The Punisher has been out for about a month now, but still spoilers a plenty follow.

If you strip aside all that is typical Punisher – that is, if you remove the vengeance and violence – Netflix’s latest Marvel series is about the struggle of veterans coming home and finding their place. It was encouraging to see at first, things like the support group sessions are practical events in a number of ways. One, it was started by a veteran, Jason Moore’s portrayal of Curtis Hoyle, a former “co-worker” of Frank Castle’s. Curtis has a day job working in the insurance field, but at night he ran the group – a twilight superhero in his own right. He wasn’t paid to do this by the VA or another veteran’s non-profit; he did this because the VA and other government agencies aren’t doing it. And that’s true to life as veterans leave the military with a shortage of formal support by the government that sent them out into deserts and mountains the past fifteen years.

Second, the stories and feelings that were shared by the participants of this group were about as real as they get. These are the frustrations that veterans feel, whether they are Vietnam, Korea, Gulf War, or the War on Terror. As mentioned, the formal agencies have sort have forgotten what post-war and post-trauma care should be like. The burden for this post-service care has fallen on those in need of help themselves; the number of veteran started, non-profit corporations focused on healing from the stress and trauma of war grow each day. The number of times I’ve heard some variation of the soldier in the hole story, ending with “Calm down, buddy, I’ve been here before. I know how to get out,” or talk about how the country doesn’t have a place for ‘us’ any more are in the dozens of dozens. That is the real talk, the real feelings of many veterans in this country. And this was all encouraging for a viewer who has done their time in the military…

… then it sort of just crashed down with popular media clichés.

And listen, it doesn’t have to do with the blood-thirsty character of The Punisher. That is what the genesis of the material is, a no-powers but lots of tactics and guns hammer of whatever-justice-it-is. And sure, the fact that a special ops guy who tilts his gun to the side, bypassing any cool-guy sights he had mounted at the top of his weapon bugged the crap out of me, but who am I to judge a man’s sight picture – I hammered at a keyboard for most of my time. That stuff I’ll buy into as necessary for a Punisher show.

No, my issues started with the “You kids have it easy” Vietnam veteran, O’Conner, played by The Wire’s Delaney Williams. It makes for great movies and television shows, but the character is now played out. I haven’t met a single Vietnam veteran who thinks their service is any more filled with glory and unrecognized sacrifice than someone who fought in the Gulf War or War On Terror. A feeling like that betrays a sentiment among anyone who has served and worn the reverse flag on their shoulder – we are all brothers and sisters.

We get frustrated with each other, but we don’t forget our family. We argue hard, but not on the value of each other’s service.

Well, maybe a little – Go Army, Sink Navy (two years in a row).

Of course, the revelation that O’Conner was a fake may change the viewer’s perception of that ‘hot take’ on the younger generation of Service Members. He was a classic case of stolen valor, of pretending to have done more in the military than he actually did. But then it gets worse, we get the veteran who turns into a raging, violent PTSD-stricken offender.

Daniel Webber played Lewis Walcott/Wilson amazingly well. His shifty, agitated characters, like Walcott or Lee Harvey Oswald in 11.22.63, with an ability that demands sympathy in a character type that more often annoys me. I mean, who feels bad for Lee Harvey Oswald? I did.

However, the turn from lost and antsy veteran into a deranged killer is a media driven stereotype that has also seen its welcome worn out. A veteran is far more likely to harm themselves than anyone else, and the majority of veterans don’t reach that point. Depression, yes, it likely impacts half of veterans who have transitioned back to civilian life. Violent tendencies, not so much. In a recent study by the University of Southern California’s School of Social Work showed that less than 15% of veterans had even thought of suicide, about 10% had developed a plan.

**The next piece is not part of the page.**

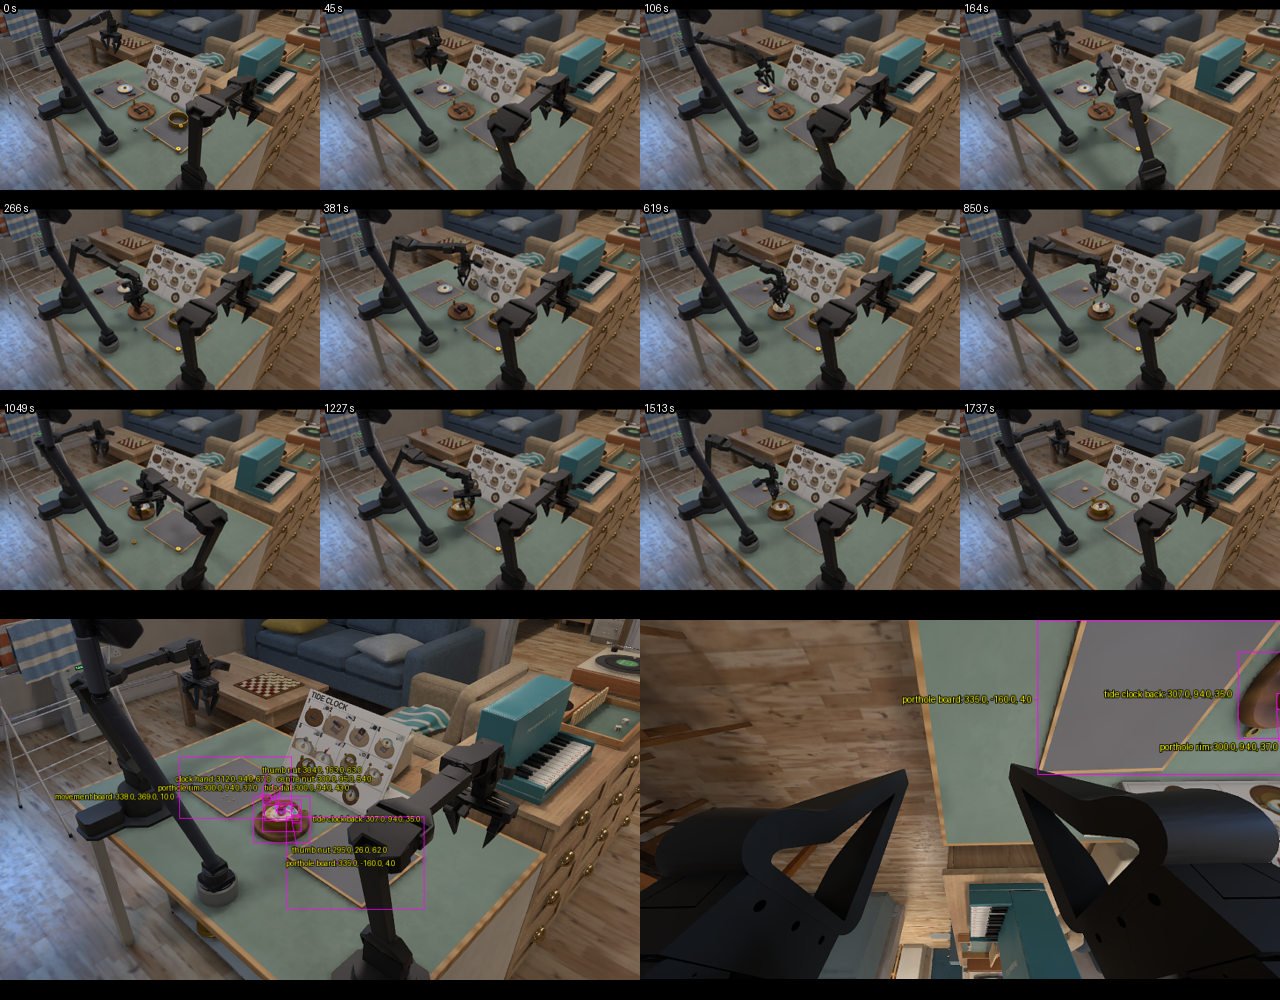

Now these numbers are all too high, and as mentioned above, the formal agencies tasked to care for veterans in this country can and need to do better, but think about the number of veterans we’ve seen in movies and television with a gun in their mouth or at someone else’s head? You’d think 15% would be the number of veterans without these outcomes. Many veterans deal with depression and struggle with finding their way outside of the military, but the outcomes are far more positive than what is shown in The Punisher. Do we have trouble sleeping? Yes. Do we start digging our own foxholes in our backyard? No, and it’s a shame that this seems to be the way veterans are portrayed in vast contrary to the truth.

And this is not without recognition that this is all, as I said, entertainment. It is fiction and frankly, I liked what I saw. But still, The Punisher is a mixed bag of how it handles veterans. Some of the truths that it showed are better than any other show or movie out there. The problem is, is that it loses its credibility by falling into the same hole of stereotypes that countless other shows had fallen into before.

Hopefully someone jumps in with them for season two and knows the way out.

How do you think that The Punisher portrayed veterans? Was the entertainment factor a more important role to you, or do you strive for a realistic point of view?